Et Dieu m’est témoin que la Champagne a besoin de pratiques alternatives… je me souviens de mes années étudiantes à vendanger les genoux dans la gadoue d’ordures sur la montagne de Reims. Un réel plasir 😦
D’un autre côté, les vignes sans herbe, c’est pas mal non plus si le sol est labouré avec soin pour ne pas arracher le chevelu racinaire de l’année et si les vignes sont profondément enracinées dans un terroir de qualité, tu vois ce que je veux dire ? 🙂
Le probleme avec le labourage c’est qu’on ne peut le pratiquer n’importe où. Il serait completement fou de labourer dans des régions en coteaux. Le labourage permet aussi une chose à laquelle on ne pense que tres rarement, on donne de l’air a la terre par une telle pratique.

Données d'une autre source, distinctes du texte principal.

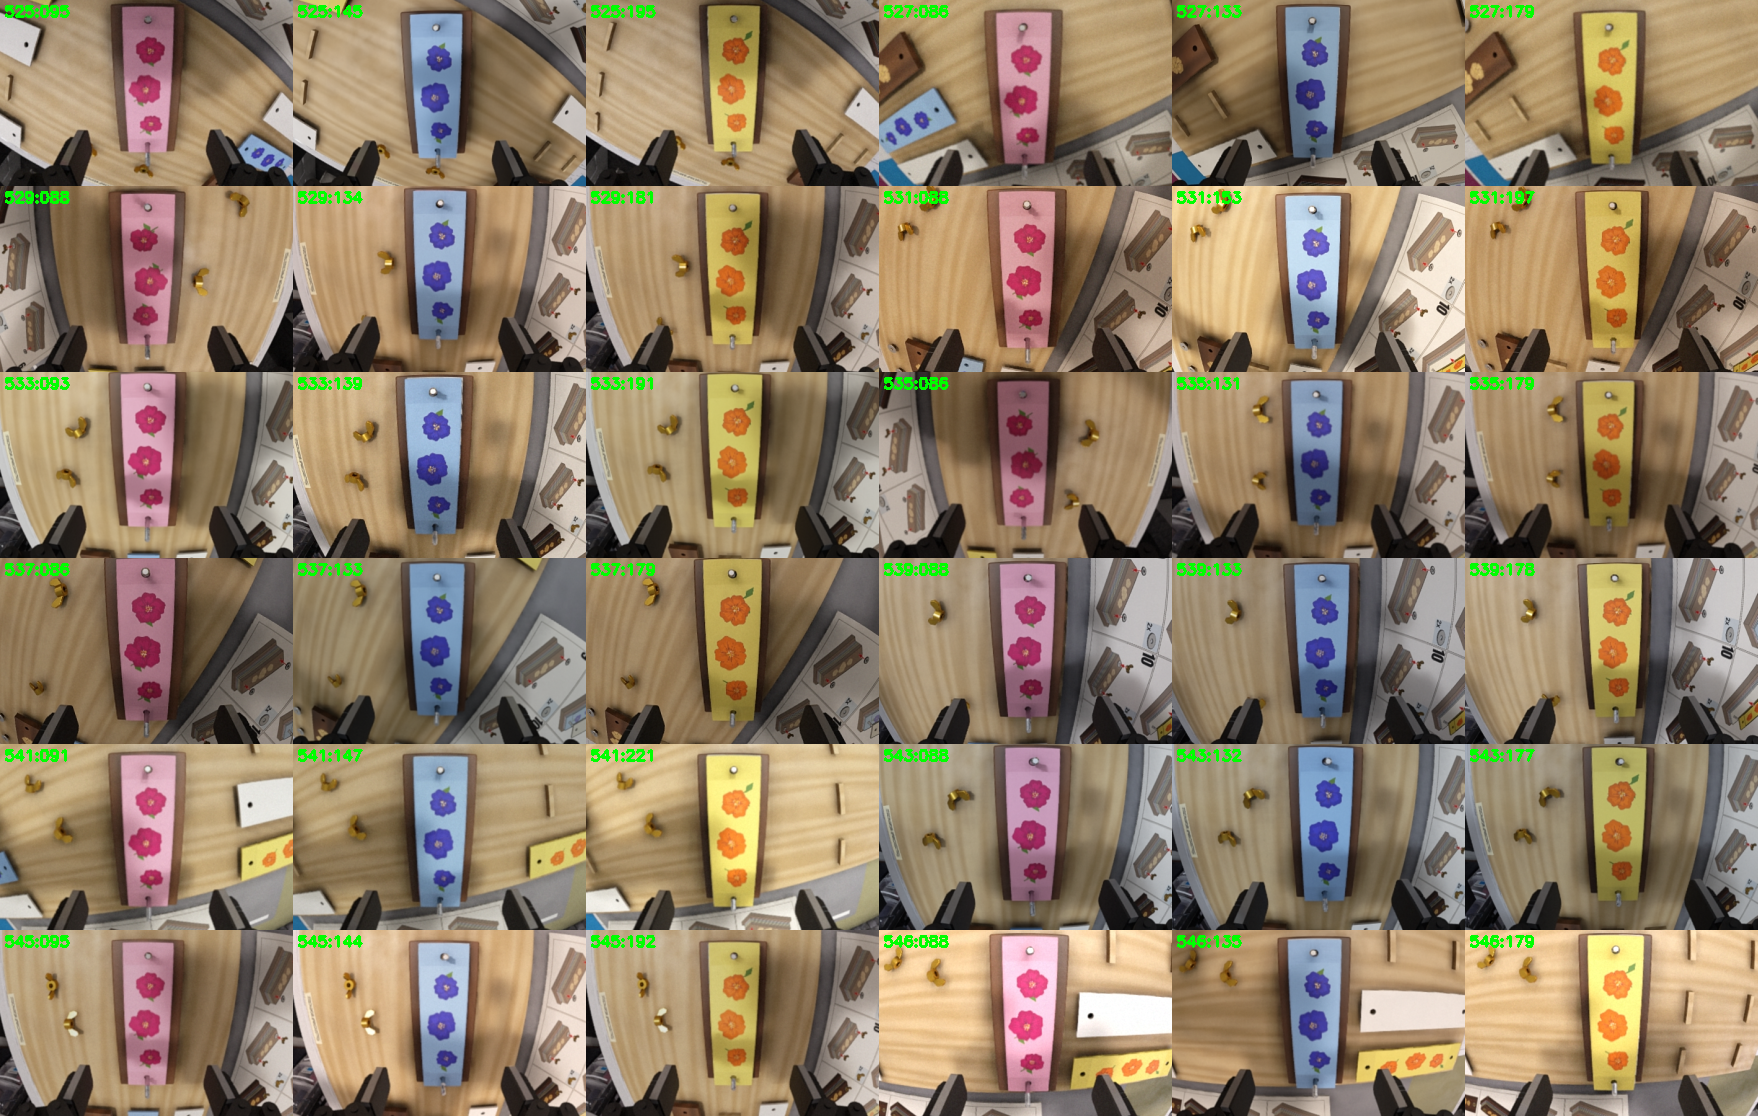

Mais de quoi est composée l’iar? a 75% d’azote. un trop grand nombre de charrutage peuvent apporte une dose trop importante d’azote conduisant a des mout non stable. Les labour excéssifs peuvent aussi destructurer un sol, en faisant remonter en surface des bactérie qui ne font leur oeuvre que dans le milieu privé d’air et de lumiere. Je ne suis pas contre le labour mais je pense qu’on a oublier d’ecouter et d’observer nos vignes, c’est elles qui nous disent ce dont elles ont besoin.
Certes… c’est juste… je faisais le rapprochement avec un domaine que je connais qui est en bio, en biodynamie sur des terroirs qualitatifs qui n’ont jamais vu une once de produits chimiques et ou enracinement est profond et autorise le labour… 4 à 5 passages dans l’année pour les labours, pneus basse pression etc. pour les coteaux, reste le cheval 🙂
Claude Papin te racontera l’histoire suivante. « Les vieilles dames ont coutume de dire qu’un labourage vaut deux arrosages »
Et les vielles dames ont souvent raison… effectivement le labour conduit à replacer les oligo-éléments, l’eau à la surface… et ou vont-elles aller les racines ? hein ? beh elles vont aller en surface là ou il y a à manger… Donc selon Claude Papin (et l’INRA d’Angers qui est derrière Claude Papin), le labour ne conduit pas à bousiller les radicelles comme le suggère l’image d’épinal… mais contribue au contraire à en créer au lieu de favoriser l’enracinement en profondeur.
Ce n’est pas le labourage mais le binage qui vaut deux arrosages.. ce mot étant attribué au célèbre Olivier de Serres.
Pour ce qui du chevelu racinaire de l’année, Mon maitre à penser m’a confirmé aujourd’hui que cela développait le racinaire en profondeur et non en surface. Comme je n’ai pas la science infuse sur ce sujet, tu pourras passer au domaine pour discuter de ca avec lui si tu veux et du bien fondé de la théorie de ce Môssieur Papin…. mais je te préviens, 30 ans de labours, va falloir que tu es des arguments béton… 😉
C’est ça le binage. vivi.
Moi je veux bien organiser un débat entre Claude Papin-Chevalier et celle de Maître Jedi.
Si ça peut faire avancer le Schmilblick.